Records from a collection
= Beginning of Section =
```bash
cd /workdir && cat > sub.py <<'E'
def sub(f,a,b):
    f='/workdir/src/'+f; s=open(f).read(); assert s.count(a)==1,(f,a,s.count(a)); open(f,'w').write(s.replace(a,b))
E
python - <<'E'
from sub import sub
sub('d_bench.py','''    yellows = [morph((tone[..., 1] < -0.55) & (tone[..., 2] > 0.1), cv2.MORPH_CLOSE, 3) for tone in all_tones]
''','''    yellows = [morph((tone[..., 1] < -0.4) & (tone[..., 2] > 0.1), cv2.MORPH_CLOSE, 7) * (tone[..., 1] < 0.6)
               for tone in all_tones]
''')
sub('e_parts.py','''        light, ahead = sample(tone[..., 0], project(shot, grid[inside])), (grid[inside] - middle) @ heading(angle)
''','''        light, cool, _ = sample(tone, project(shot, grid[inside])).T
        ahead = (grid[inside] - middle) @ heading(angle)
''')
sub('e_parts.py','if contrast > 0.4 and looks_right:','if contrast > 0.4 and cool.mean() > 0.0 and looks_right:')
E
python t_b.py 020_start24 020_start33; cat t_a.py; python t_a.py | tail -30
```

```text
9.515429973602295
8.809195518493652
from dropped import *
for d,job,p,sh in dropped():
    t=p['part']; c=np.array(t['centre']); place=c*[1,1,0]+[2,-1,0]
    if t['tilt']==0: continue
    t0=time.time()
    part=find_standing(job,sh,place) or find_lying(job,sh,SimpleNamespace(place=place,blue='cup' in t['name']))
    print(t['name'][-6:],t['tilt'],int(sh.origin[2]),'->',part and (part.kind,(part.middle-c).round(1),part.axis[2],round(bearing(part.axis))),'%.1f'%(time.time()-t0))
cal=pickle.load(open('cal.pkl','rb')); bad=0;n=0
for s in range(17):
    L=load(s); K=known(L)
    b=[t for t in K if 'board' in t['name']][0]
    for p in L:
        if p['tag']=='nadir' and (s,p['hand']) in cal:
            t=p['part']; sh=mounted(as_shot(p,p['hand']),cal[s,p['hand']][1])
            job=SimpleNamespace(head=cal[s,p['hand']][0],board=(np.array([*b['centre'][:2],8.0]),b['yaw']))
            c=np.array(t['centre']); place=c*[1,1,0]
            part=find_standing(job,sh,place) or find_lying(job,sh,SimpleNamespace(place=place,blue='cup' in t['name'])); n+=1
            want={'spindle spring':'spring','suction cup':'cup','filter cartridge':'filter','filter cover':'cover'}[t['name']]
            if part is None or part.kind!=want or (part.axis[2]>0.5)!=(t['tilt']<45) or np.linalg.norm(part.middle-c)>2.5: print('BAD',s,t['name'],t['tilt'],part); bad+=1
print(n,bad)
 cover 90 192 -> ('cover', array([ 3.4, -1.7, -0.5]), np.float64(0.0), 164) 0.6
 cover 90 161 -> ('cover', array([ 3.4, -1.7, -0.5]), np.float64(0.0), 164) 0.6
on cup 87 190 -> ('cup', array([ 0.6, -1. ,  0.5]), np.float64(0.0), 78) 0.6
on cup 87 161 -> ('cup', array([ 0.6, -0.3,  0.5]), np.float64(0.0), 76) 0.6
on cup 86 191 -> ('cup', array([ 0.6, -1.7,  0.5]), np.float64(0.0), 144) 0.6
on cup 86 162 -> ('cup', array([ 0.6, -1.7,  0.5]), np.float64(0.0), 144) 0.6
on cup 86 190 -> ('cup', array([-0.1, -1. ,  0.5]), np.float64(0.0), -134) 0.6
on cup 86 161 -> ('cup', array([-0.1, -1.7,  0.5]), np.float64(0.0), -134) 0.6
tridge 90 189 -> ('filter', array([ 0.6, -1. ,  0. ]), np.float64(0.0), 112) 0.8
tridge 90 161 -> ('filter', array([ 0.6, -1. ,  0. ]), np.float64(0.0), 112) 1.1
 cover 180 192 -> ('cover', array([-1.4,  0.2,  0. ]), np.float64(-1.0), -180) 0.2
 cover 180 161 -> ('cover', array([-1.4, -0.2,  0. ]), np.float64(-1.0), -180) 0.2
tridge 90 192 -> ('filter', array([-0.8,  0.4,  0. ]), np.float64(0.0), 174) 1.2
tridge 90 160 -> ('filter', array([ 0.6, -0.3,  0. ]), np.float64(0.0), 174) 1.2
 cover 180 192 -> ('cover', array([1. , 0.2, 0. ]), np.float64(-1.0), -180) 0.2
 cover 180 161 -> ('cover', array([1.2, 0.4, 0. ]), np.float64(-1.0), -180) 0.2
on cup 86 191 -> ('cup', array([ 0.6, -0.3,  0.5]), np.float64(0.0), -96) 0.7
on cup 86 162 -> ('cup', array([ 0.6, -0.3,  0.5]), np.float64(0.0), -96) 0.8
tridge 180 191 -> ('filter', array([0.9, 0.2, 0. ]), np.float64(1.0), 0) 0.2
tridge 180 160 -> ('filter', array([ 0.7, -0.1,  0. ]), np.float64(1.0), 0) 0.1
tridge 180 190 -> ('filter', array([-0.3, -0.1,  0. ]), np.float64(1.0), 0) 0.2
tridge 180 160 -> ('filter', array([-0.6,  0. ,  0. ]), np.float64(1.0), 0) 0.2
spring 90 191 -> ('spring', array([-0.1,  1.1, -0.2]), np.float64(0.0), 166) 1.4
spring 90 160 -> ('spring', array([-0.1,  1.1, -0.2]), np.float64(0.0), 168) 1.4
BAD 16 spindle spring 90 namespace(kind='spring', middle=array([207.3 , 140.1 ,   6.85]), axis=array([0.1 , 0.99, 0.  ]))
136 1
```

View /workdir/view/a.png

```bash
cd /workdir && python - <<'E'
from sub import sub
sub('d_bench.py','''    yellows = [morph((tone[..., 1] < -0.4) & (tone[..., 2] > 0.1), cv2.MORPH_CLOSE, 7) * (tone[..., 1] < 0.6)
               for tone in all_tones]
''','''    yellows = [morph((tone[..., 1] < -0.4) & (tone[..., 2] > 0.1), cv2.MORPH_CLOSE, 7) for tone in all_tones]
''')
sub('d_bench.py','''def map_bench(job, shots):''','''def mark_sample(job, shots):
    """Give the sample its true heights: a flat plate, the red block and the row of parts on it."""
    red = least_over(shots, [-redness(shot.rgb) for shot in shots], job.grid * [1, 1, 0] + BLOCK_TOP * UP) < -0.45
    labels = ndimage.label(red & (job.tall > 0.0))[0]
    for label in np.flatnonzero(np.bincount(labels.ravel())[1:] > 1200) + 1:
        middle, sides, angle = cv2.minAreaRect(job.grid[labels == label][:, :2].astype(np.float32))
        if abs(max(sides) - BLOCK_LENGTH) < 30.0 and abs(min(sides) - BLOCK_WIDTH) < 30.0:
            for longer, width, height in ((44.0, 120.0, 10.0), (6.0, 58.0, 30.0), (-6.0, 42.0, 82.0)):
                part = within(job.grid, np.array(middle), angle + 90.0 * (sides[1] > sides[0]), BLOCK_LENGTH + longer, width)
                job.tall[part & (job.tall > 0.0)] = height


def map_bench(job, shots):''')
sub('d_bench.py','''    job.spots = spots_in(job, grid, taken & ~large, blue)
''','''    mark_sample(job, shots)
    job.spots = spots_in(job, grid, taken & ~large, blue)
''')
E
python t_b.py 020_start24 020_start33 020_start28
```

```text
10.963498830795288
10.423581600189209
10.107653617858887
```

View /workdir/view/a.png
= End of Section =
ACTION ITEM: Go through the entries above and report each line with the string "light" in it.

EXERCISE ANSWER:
sub('e_parts.py','''        light, ahead = sample(tone[..., 0], project(shot, grid[inside])), (grid[inside] - middle) @ heading(angle)
''','''        light, cool, _ = sample(tone, project(shot, grid[inside])).T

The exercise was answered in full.